When I was living on my own my collection of clothes grew to a point where in my bureau my male clothes were in just one draw and my closet was about only ¼ male clothes. I thought one day what would happen if something happened to me and my parents found all my clothes?

So I wrote them a letter and left it in the bottom of the bureau draw…
Because what you have found, I think I owe you an explanation. It was my little secret. Nobody knew about it. I keep it a secret since the early sixties. I started cross-dressing after the seventh grade. Do you remember the seventh grade initiation at St. Paul’s school? Where we had to ware short skirts and high heels, well that start it off. I have been doing it off and on ever since.

Even before that I remember strangers always asking “don’t you wish that you had a little girl” and I remember praying at night to wake up as a girl.

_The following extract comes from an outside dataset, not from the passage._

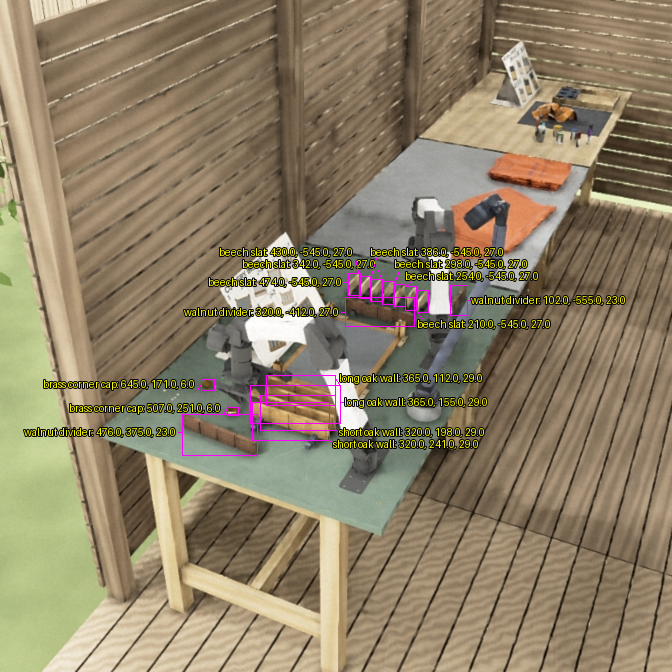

But, the trigger was the seventh grade initiation. When I looked in the mirror I saw a “little girl.” I started dressing up, at first it was….well I liked looking in the mirror it was just fun. Just something to do, I didn’t think it was wrong or different. I even gave myself a name “Diana.” Then I was doing it more and more.

When you were away getting your allergy shots, I use to get dressed up. Many time I tried to stop, but I always started again. I use to cry myself to sleep saying that “I want to be a girl.” I continued cross-dressing ever since and have keep it a secret

I hope that you will try to understand and not feel that it was in any way due to something that did that cause me to do this. Don’t blame yourself! It is something that happened. Please try to understand.
My parents passed away before I came out so I never needed my letter.

Every time they came over my house I always worried that they would find my clothes, that she would open my bureau draw or open the closet door; if she did, she never said anything about it to me. I think that my mother knew about my little habit but I don’t know if my father knew.